In a Facebook post, the Pacific Balance Pinniped Society (PBPS) said they are “excited” to see what they will decide in regards to expanding the seal and sea lion harvest throughout coastal BC.
The post is written by PBPS vice-president Thomas Sewid on behalf of the society, and among other things, tells the story of one of the society’s members, Chairman Chief Roy Jones Jr. from Haida Gwaii, who grew up in the fishing industry and left the commercial Fishing Industry 21 years ago.
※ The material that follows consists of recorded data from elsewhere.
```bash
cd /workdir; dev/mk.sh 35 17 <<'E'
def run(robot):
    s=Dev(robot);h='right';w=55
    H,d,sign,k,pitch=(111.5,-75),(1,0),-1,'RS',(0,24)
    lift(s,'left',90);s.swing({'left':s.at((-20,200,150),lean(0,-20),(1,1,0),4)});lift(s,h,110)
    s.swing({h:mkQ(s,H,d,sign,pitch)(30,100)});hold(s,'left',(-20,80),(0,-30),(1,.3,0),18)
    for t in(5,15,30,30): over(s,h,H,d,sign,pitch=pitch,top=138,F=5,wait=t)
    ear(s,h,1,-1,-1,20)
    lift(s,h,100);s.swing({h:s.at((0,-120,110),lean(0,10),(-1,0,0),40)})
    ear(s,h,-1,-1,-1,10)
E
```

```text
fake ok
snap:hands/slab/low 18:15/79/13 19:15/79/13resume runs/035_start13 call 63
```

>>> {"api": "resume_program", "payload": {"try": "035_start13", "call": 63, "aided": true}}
“He has been lobbing the government for 37 years to harvest seals and sea lions because of the negative impact they are having on the wild salmon stocks,” Sewid writes. “He’s personally seen the impact the seals had on the chum salmon in 1981 around South Moresby Haida Gwaii.”
Sweid writes that the society has created something “much-needed and continue to educate those that know little or nothing about the hordes of pinnipeds decimating our fin fish resource.”
Calling the situation a “natural disaster,” Sewid said it has been brought on by over-protection and “is something all of us that care about our salmon, steel head, sturgeon and other fin fish along with the wildlife that depend upon the resource, must unite to see an expanded harvest become a reality before it’s too late.”
This week, he said, “shall be the time when we finally hear if our Federal Government is behind what we all know needs to take place for the preservation of our priceless salmon and other fin fish resources of British Columbia.”
After all, he concludes, “they are more than fish, they are our way of life.”